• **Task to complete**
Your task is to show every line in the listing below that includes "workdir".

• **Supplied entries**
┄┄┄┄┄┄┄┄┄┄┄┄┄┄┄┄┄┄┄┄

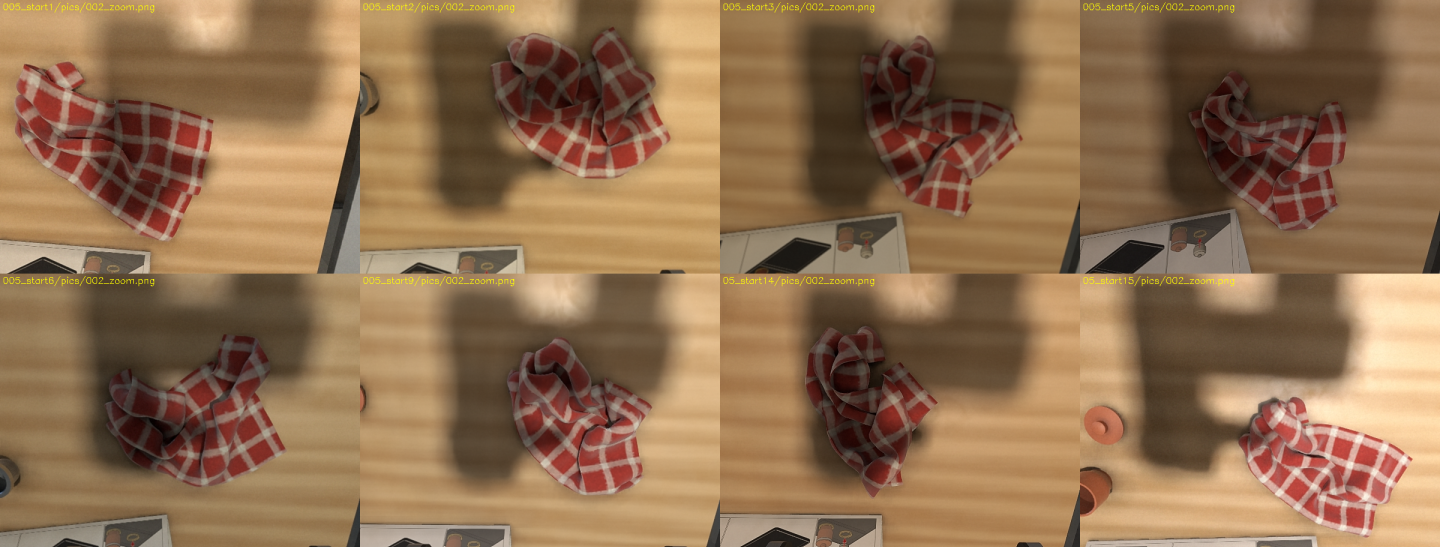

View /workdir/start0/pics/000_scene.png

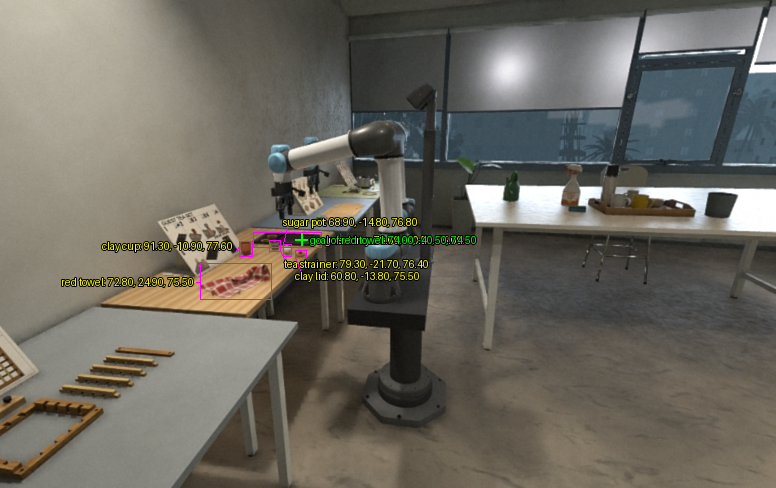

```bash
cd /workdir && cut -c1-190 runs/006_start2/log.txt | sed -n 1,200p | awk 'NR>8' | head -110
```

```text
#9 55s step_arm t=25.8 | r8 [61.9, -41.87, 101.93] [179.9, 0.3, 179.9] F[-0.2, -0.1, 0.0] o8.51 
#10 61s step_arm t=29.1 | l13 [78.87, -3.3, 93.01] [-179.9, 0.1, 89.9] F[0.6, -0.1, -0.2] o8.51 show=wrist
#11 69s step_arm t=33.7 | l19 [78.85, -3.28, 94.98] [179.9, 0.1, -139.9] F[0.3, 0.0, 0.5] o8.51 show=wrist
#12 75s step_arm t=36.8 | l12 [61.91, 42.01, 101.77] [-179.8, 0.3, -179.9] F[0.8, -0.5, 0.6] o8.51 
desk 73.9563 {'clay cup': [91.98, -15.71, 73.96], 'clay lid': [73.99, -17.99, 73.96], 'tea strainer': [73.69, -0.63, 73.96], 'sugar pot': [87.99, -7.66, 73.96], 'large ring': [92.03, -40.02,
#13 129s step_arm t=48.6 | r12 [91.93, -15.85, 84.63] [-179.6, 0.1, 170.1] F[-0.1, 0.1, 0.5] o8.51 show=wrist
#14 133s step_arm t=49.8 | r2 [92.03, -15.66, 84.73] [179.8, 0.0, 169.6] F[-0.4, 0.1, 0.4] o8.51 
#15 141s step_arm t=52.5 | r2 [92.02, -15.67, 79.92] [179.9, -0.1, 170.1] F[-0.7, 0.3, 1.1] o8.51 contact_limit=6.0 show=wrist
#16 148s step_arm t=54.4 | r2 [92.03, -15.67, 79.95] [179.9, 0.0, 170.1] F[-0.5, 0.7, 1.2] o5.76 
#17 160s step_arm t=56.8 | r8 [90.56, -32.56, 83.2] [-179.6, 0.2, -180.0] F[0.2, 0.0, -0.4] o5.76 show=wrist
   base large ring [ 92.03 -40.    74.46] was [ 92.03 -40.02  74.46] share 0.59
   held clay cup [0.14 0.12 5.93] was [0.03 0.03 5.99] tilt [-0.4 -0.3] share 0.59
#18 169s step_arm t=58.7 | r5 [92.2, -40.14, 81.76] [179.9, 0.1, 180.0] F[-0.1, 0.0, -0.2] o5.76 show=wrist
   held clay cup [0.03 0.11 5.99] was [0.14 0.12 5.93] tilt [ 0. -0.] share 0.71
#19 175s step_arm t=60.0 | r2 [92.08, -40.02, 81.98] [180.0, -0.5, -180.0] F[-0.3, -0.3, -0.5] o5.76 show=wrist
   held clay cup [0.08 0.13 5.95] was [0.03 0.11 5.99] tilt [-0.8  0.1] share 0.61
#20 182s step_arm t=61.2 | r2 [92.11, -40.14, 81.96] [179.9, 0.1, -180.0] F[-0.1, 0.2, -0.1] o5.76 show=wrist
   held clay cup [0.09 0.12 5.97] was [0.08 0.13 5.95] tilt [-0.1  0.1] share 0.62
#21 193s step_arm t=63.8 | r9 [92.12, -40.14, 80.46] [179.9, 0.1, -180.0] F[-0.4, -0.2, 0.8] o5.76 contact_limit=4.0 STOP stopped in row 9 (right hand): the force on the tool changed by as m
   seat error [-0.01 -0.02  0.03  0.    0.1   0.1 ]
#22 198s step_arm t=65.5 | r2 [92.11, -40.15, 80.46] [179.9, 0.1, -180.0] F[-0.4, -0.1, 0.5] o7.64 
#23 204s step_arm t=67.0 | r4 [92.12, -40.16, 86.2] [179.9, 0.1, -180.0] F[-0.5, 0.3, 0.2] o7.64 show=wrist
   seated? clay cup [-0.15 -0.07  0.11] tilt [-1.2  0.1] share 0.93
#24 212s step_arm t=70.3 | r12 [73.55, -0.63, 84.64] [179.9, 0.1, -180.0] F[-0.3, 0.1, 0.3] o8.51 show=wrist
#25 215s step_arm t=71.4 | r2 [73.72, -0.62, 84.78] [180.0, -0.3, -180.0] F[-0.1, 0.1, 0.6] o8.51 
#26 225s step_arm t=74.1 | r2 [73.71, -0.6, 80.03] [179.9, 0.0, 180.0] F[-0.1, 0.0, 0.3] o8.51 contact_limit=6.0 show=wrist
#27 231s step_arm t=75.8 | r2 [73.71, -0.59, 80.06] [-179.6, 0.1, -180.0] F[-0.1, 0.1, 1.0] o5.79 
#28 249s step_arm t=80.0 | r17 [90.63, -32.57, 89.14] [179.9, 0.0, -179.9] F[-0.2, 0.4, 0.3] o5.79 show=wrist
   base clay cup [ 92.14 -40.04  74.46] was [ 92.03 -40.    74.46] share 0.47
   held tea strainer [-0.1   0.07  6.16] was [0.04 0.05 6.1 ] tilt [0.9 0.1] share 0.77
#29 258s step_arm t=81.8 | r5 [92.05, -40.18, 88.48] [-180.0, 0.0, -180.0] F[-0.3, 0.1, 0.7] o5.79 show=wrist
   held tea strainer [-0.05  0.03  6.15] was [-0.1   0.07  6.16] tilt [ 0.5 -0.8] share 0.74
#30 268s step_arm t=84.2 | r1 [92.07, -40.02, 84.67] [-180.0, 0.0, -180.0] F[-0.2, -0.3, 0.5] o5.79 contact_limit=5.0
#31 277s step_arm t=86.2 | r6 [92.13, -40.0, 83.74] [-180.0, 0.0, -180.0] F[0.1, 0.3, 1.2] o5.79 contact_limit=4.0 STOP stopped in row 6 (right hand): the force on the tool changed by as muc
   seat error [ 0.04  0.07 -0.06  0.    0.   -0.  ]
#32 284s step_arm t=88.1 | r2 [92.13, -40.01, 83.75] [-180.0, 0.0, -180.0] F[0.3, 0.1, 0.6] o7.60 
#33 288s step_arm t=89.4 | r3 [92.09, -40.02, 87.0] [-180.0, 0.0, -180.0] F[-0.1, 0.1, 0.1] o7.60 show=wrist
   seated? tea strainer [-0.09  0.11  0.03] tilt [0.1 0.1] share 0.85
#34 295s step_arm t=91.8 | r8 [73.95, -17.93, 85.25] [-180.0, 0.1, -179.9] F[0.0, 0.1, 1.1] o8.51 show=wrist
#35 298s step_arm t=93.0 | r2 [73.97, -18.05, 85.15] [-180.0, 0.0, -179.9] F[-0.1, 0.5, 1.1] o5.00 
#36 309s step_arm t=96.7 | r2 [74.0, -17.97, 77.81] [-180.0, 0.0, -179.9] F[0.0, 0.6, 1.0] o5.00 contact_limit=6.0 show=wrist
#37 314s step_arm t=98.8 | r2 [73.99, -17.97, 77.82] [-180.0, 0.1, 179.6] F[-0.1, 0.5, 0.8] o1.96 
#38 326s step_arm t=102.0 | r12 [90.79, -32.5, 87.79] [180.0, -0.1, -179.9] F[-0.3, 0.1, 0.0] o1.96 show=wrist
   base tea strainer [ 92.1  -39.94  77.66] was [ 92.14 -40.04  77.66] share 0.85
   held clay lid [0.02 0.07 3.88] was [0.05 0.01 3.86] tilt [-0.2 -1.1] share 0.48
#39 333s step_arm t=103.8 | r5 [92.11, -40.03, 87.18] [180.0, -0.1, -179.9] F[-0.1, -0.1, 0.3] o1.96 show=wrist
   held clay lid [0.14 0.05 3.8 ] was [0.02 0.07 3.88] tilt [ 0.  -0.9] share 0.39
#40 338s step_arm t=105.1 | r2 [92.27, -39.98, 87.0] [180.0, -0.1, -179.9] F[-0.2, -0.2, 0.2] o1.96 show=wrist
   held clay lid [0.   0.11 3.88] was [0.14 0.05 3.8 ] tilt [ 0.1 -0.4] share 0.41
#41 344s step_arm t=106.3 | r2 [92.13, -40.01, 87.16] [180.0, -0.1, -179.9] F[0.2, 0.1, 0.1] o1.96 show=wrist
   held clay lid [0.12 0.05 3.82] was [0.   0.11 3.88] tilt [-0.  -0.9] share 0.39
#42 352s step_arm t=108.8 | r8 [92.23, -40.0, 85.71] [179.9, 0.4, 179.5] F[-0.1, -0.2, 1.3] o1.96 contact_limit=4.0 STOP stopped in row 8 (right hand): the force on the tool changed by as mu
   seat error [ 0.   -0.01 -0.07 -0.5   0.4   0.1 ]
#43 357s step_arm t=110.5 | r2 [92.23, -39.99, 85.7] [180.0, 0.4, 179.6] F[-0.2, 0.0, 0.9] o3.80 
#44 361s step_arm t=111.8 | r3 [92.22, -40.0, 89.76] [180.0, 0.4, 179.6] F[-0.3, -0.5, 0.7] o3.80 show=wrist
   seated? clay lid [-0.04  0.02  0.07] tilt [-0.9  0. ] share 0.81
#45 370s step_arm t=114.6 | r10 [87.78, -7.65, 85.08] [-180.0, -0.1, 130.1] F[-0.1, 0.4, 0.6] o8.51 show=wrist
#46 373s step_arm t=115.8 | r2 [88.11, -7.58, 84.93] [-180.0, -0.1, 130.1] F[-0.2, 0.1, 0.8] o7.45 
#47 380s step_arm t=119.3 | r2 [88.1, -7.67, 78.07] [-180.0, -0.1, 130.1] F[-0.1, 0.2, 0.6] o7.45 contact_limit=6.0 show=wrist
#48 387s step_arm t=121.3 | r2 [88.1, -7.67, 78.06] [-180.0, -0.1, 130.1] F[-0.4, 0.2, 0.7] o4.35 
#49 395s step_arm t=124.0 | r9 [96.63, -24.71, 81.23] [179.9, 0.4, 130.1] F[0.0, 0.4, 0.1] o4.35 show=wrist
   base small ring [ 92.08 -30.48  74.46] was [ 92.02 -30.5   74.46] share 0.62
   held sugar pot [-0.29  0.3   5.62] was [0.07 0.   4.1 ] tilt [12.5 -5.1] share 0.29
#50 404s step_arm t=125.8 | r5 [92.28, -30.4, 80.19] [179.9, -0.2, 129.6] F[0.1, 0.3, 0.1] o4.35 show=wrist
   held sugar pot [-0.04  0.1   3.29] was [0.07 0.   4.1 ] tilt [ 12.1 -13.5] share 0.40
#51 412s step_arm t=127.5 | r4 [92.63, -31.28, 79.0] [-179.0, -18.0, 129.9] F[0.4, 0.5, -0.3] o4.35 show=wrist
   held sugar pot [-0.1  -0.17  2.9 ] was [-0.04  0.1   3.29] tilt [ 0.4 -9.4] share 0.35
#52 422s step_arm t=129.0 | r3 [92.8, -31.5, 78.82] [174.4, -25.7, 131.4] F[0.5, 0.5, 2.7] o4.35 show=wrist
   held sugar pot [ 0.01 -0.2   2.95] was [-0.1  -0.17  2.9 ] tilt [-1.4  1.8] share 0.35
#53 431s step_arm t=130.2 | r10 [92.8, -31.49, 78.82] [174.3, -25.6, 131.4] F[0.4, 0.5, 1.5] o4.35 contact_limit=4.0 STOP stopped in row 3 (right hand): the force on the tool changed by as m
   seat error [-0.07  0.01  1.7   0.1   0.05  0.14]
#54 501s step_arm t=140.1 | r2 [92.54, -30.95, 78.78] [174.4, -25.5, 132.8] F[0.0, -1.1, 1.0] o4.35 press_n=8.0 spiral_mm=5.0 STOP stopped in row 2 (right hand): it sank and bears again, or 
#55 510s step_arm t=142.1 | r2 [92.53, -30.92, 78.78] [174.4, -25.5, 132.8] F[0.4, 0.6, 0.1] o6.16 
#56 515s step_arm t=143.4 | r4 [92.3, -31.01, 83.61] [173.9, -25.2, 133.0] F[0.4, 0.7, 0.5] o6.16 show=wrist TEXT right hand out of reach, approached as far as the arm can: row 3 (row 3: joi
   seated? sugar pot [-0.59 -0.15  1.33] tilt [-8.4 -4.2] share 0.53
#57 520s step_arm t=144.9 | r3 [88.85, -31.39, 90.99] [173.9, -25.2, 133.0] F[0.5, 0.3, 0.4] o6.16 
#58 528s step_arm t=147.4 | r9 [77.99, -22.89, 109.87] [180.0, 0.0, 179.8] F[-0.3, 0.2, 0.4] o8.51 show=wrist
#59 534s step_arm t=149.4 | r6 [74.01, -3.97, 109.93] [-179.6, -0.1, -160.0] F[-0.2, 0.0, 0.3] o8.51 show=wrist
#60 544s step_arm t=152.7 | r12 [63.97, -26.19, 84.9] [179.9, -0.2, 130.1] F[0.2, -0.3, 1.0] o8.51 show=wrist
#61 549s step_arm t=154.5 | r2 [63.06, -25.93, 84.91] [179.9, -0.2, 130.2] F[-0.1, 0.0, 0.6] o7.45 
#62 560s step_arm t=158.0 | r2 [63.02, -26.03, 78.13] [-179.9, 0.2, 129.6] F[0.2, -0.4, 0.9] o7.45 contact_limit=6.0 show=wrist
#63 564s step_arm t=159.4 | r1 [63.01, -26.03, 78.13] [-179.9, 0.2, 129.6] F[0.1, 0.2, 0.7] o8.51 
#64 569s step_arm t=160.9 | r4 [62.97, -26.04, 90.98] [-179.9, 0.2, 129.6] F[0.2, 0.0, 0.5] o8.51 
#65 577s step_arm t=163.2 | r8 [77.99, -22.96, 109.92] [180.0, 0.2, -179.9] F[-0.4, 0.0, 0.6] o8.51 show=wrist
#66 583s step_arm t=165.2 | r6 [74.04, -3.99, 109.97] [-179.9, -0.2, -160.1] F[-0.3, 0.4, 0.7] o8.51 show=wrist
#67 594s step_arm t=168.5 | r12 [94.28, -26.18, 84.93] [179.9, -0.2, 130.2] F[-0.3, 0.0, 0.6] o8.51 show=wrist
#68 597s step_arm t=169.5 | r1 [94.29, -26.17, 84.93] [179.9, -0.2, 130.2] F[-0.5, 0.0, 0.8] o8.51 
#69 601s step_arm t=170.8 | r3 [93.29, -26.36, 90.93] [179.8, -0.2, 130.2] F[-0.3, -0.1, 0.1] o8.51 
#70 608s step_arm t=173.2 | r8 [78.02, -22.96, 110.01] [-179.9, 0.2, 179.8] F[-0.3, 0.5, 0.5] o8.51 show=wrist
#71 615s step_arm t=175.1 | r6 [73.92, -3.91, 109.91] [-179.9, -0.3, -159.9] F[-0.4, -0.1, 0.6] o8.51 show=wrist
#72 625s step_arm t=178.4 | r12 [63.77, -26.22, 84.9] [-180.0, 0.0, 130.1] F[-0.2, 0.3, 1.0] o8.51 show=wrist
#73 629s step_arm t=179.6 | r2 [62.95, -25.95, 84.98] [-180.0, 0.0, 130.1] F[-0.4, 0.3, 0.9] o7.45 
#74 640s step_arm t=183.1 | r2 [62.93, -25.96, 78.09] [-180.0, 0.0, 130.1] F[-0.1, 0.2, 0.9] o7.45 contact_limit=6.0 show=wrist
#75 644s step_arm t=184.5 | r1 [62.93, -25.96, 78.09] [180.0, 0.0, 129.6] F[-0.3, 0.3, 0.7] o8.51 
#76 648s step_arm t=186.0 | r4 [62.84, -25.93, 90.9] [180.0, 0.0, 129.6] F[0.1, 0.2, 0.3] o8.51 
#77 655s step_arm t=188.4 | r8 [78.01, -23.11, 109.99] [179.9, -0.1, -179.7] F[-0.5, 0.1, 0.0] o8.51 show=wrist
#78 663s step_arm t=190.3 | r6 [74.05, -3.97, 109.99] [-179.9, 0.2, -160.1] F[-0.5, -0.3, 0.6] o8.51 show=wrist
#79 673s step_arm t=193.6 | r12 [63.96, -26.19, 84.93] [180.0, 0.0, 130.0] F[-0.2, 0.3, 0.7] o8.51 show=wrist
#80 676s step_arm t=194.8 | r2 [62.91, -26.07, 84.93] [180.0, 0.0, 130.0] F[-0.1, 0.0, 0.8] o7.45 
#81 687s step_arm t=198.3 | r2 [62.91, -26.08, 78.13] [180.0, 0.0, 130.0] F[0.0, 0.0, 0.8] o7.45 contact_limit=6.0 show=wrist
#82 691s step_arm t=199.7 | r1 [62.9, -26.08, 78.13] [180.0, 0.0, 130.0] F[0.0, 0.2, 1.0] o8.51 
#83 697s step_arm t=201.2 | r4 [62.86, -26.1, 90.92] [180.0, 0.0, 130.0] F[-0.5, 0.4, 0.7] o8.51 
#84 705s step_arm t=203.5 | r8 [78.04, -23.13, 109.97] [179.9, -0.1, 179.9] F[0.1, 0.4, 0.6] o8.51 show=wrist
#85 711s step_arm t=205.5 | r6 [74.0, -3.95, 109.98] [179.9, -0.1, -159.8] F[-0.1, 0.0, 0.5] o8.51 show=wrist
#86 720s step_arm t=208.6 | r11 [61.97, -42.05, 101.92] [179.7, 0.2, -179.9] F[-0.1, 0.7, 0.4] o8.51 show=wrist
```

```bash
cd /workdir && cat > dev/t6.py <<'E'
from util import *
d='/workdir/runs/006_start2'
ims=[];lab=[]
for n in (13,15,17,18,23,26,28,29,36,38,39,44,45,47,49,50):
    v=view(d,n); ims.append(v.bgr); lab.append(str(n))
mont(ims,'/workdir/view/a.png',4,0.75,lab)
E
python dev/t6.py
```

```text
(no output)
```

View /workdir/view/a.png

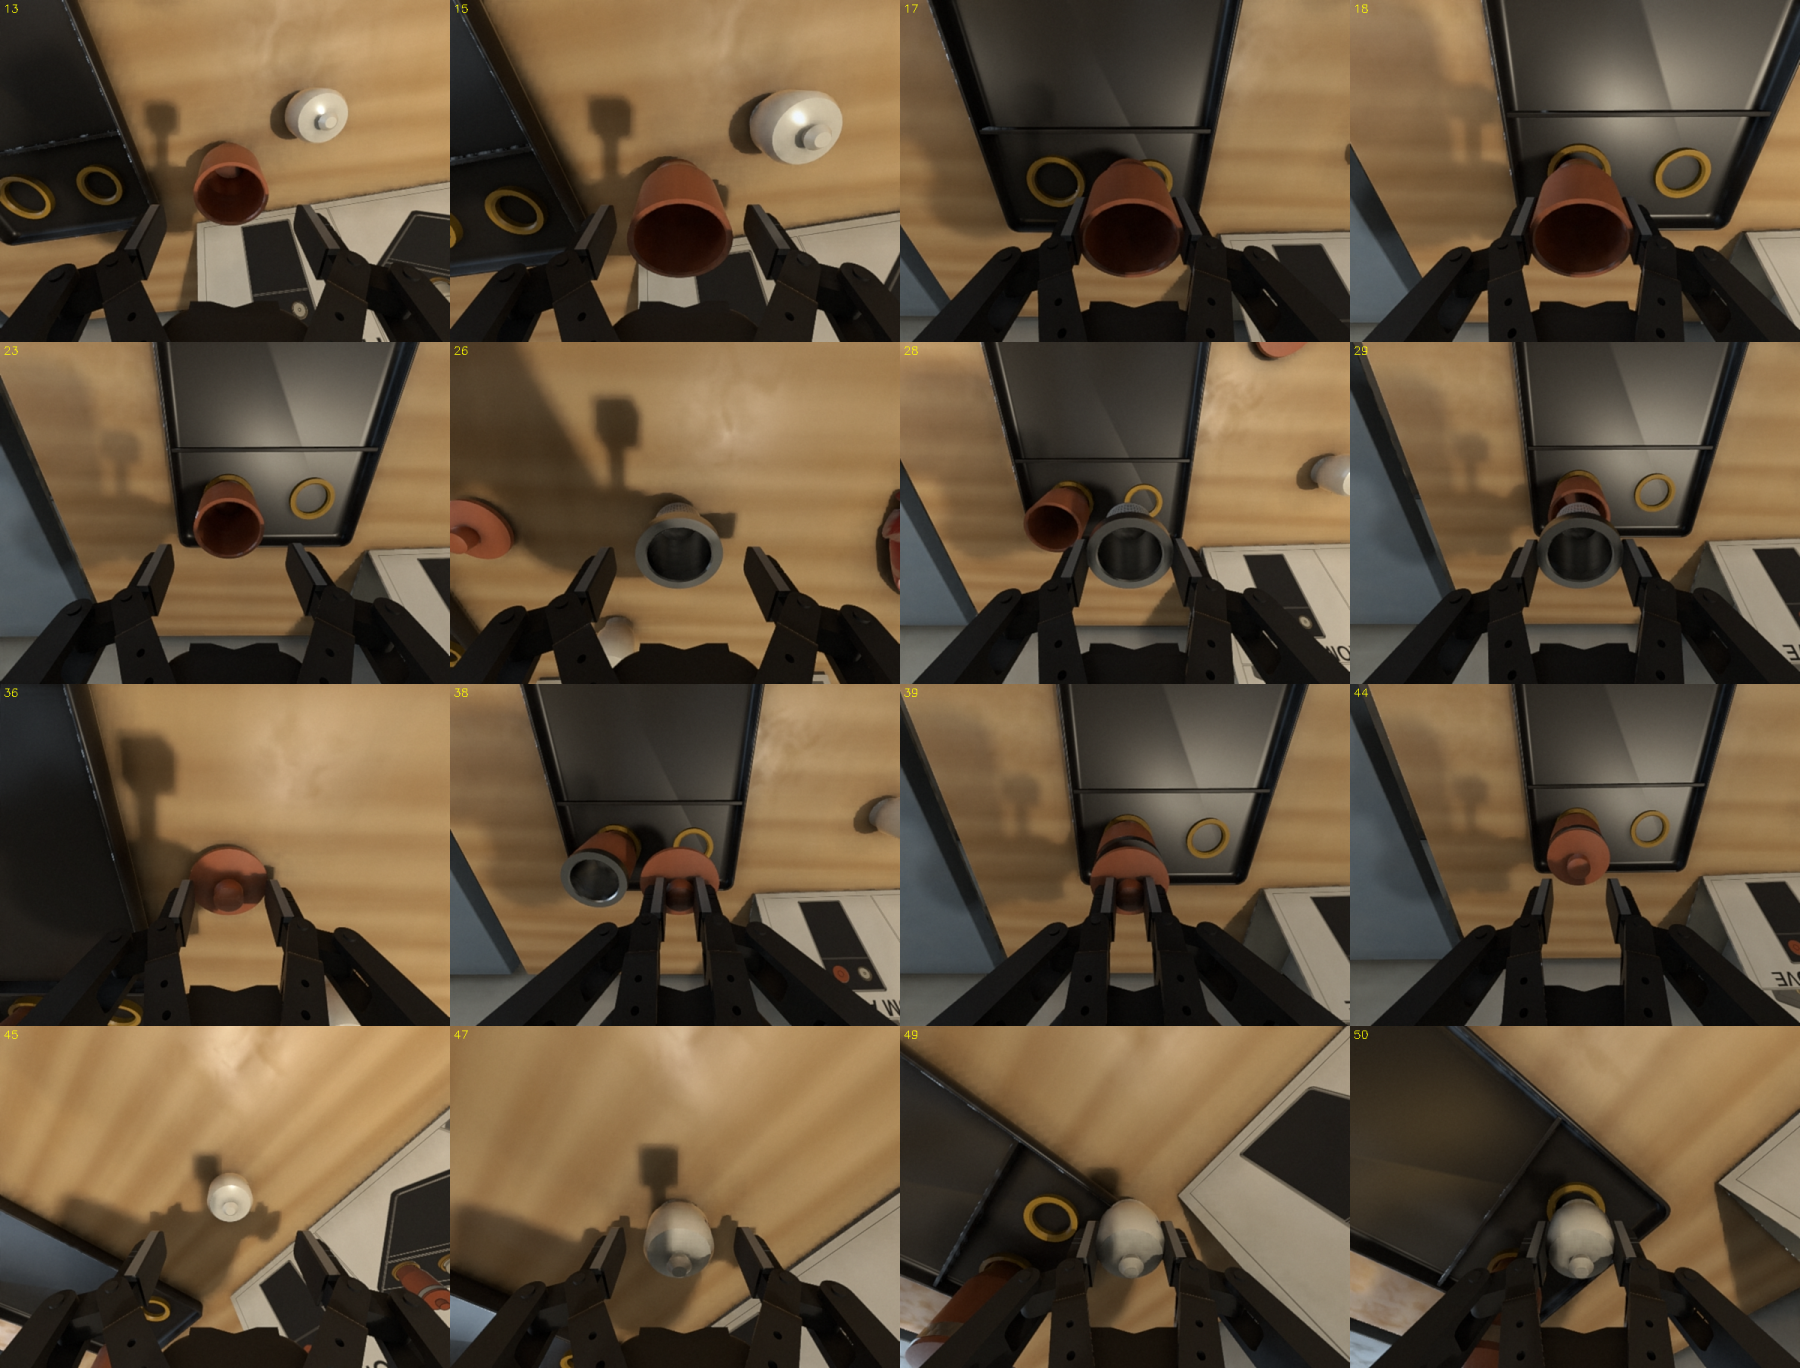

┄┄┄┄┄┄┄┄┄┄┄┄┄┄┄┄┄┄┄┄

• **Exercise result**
View /workdir/start0/pics/000_scene.png
cd /workdir && cut -c1-190 runs/006_start2/log.txt | sed -n 1,200p | awk 'NR>8' | head -110
cd /workdir && cat > dev/t6.py <<'E'
d='/workdir/runs/006_start2'
mont(ims,'/workdir/view/a.png',4,0.75,lab)
View /workdir/view/a.png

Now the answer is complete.